そうだ、発想の転換をすればいいのだ、と思いついたのは階段をおりている時のことだった。足を前に出すというのは前後の動きばかりではない。ナンバや軍隊式の歩き方は水平にねじれる動きばかりが問題になるのではない。足を前に出すということは、足を上げ、そして下ろす行為なのだ。つまり、ナンバとは足の上げ下げに合わせて肩を上げ下げすればいいのだ。そして、やってみると、なるほど、これなら楽にできる。

この解釈が正しいかどうかはわからない。だからとりあえず、カッコつきで「ナンバ」と呼んでおこう。この「ナンバ」のコツを身につけてみると、なるほど、荷物もを持つ腕は飛躍的に楽になった。重いことに変わりはないが、感じる負荷は半分にも満たないのではないだろうか。

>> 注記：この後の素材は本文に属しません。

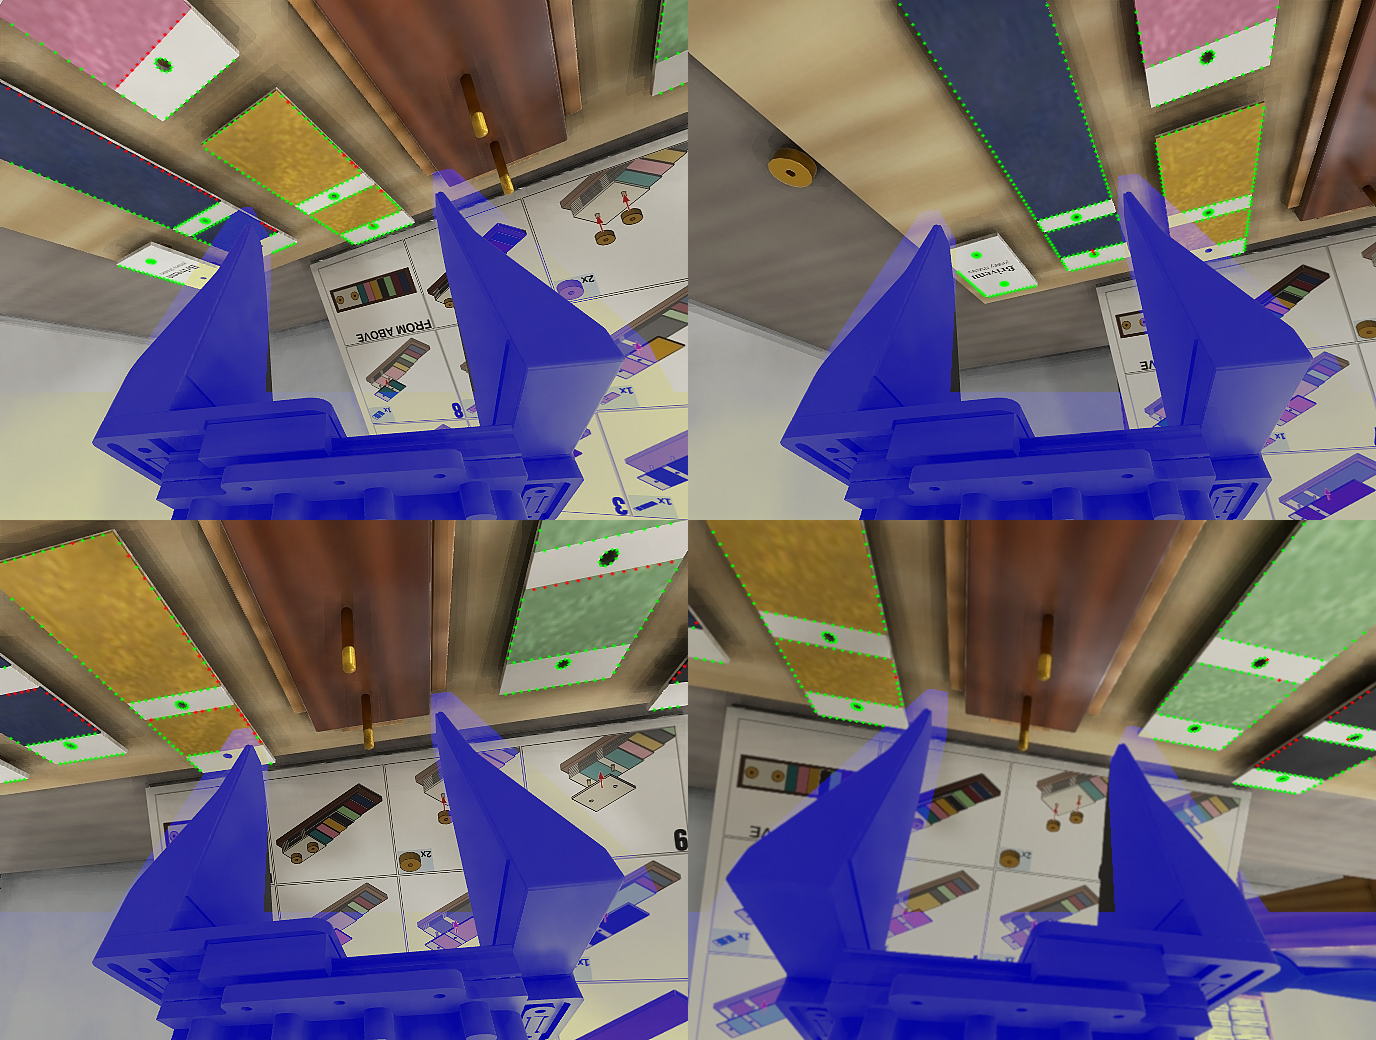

あまり大袈裟に肩を上げ下げすると、見た目はどうしても不格好だが(ぼくには近代的・軍隊式美意識が染みついているのだろう)、ともかく、コツとしてはそんな感じ、右足を踏み下ろすときに右肩を下げる。重い鞄を手に持っている時には、そんな風に歩く。

で、ふと気づいてみると、街中にはけっこう、この歩き方をしている者がいる。重い荷物を肩にかけ、ひょこひょこと「ナンバ」歩きになっている者がいる。今朝も、電車の中で、さして重そうでもない小さな荷物を掲げた女性が、「ナンバ」で歩いていた。慶應大学三田キャンパスの正門を入ってすぐの大階段を、トートバッグを肩から提げて上る、どちらかというと逞しい体つきの男子学生も、右足を出すときに右肩を下ろしていた。


うむ。果たして身体の記憶の古層が回帰しているのか、無意識に体がたどり着いた結論なのか、それともぼくのように意識してのことなのか? いずれにしろ、「ナンバ」、広まっているのだ。